Вошли Беккер и Холльайзен, не постучав, они разложили на столе совещательной комнаты фотографии. Через некоторое время уже вся группа стояла вокруг стола. Куница Манфред Пенк был забыт.


— Первая партия фотографий относится, вероятно, к новогодним прыжкам с трамплина, — сказал Холльайзен. — Фотографии ВИП-ложи, прилегающих подъездных путей, но также и фотографии фитнес-центра «Оазис здоровья», где мы были, и связанные с этим фотографии лазерного аппарата. Вторая партия фотографий — это ландшафтные снимки, все из окрестности Шленггерер-Хютте, которая находится недалеко от вершины Остерфельдеркопф.

— Шленггерер-Хютте, никогда не слышал. Что это за изба?

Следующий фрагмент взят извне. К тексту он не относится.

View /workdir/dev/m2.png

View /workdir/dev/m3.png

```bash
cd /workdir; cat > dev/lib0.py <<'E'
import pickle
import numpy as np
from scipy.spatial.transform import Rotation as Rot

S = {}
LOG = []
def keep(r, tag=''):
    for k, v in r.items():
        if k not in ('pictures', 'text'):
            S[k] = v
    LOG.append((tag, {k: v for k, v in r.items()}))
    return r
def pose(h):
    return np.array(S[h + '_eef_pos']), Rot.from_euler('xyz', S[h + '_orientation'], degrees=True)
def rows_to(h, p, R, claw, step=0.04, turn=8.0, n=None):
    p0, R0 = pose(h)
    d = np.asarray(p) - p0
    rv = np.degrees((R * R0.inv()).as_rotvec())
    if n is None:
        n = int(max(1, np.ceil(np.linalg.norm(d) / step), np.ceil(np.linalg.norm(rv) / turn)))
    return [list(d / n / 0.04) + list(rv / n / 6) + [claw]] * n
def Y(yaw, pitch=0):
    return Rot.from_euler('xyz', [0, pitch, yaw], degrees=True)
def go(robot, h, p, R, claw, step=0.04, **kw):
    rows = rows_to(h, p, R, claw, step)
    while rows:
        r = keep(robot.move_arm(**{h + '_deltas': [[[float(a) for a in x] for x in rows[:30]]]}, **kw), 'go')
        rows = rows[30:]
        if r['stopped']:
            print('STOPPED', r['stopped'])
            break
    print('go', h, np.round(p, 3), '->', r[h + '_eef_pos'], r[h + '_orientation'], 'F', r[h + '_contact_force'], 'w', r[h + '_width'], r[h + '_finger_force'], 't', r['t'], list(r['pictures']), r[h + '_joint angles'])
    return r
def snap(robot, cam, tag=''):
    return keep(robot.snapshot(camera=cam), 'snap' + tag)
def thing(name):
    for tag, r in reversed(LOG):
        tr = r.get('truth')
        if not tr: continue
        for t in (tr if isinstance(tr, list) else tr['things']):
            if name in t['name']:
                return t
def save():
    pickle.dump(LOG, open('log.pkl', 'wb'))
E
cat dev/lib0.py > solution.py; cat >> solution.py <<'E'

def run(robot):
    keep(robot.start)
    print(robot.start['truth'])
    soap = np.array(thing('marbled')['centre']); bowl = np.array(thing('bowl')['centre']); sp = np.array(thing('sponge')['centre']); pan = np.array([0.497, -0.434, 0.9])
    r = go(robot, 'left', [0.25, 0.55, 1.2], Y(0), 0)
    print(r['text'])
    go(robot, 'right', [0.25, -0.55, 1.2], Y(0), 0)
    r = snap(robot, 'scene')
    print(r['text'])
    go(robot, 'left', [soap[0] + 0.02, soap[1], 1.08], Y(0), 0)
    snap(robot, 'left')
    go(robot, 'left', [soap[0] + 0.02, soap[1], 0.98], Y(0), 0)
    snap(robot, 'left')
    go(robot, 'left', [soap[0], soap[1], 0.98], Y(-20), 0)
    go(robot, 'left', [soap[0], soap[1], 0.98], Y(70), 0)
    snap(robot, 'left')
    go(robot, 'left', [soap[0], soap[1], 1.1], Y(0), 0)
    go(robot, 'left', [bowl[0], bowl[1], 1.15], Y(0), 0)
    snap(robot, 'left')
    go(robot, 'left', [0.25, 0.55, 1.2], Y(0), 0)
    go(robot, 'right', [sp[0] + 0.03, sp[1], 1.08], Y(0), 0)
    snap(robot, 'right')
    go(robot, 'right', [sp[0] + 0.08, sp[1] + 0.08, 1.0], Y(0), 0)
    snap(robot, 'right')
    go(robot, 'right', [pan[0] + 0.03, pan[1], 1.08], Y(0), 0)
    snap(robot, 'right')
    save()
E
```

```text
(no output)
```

— Эксклюзивный ресторан на высоте тысяча метров, вход только для суперважных персон. Нечто похожее на ВИП-салон на лыжном стадионе, просто там не так холодно. И потом еще третья партия фотографий нижней опоры канатной дороги Эйбзе, которая ведет на вершину Цугшпитце.

— И больше ничего? Никаких фотографий Шахена, дома старушки Крайтмайер, американского гарнизона? Или дома цитриста?

— Нет, ничего подобного.

— Во всяком случае, фотографии были для него крайне важными, — сказала Николь, — настолько важными, что он даже хотел меня вырубить, когда я потребовала положить фотоаппарат на землю.

Все замолчали и задумались. Никто ничего не мог понять из фотографий.

— Ах, вот что я забыл, — сказал Холльайзен. — Есть одна фотография с людьми. Одна-единственная.

Он порылся в куче и достал наконец портретный снимок загорелого и спортивного мужчины лет шестидесяти.

— Кто это? — спросил Еннервайн.

— Вы его не знаете? Это же Жак Рогге, президент МОК. Один из суперважных. Он отвечает за решения о месте проведения Олимпийских игр.


И в головах завертелось, замелькали мысли, сейчас серые клетки мозгов членов группы заработали, и, наконец, они посмотрели друг на друга, и то один, то другой жадно хватали воздух. Никто ничего не говорил, каждый пытался установить взаимосвязи. Каждый судорожно размышлял, что тут было разложено на столе: документация совершенного покушения, затем планирование следующего покушения. Общее связывающее звено: Жак Рогге. Только вершина канатной дороги не совсем вписывалась в картину. Тем не менее сигналы тревоги пронзительно завыли. Каждый знал, что сейчас нужно было предпринимать.

— Мы разделимся, — вдруг сказал Еннервайн. — Штенгеле, вы пойдете с Холльайзеном и Николь к этой опоре и посмотрите там все. Мария и Остлер, вы пойдете со мной к этой избе. Как она называется? Да, Шленггерер-Хютте.

— Но сегодня тут у нас кое-что происходит, — сказал Холльайзен.

— А что?

— Я полагаю, что несколько крупных спортивных деятелей смотрят новую спортивную дисциплину парапланеризм.

— Да, возможно, и так.


Небо было уже усеяно цветными парапланами, Еннервайну пришлось, наверное, две тысячи раз показывать свое служебное удостоверение, пока он не оказался в зале ресторана Шленггерер-Хютте, в котором наливали Frozen Strawberry Margaritas («Маргариту» с мороженой клубникой) и Singapur Sling (сингапурский слинг). Взгляд вокруг: нигде нет Рогге.

— Опять вы? — услышал он от нескольких телохранителей и от нескольких видных личностей.

— Уголовная полиция. Промедление опасно, — сказал он одному бугаистого вида сотруднику безопасности, который перекрыл ему дорогу. — Где Рогге?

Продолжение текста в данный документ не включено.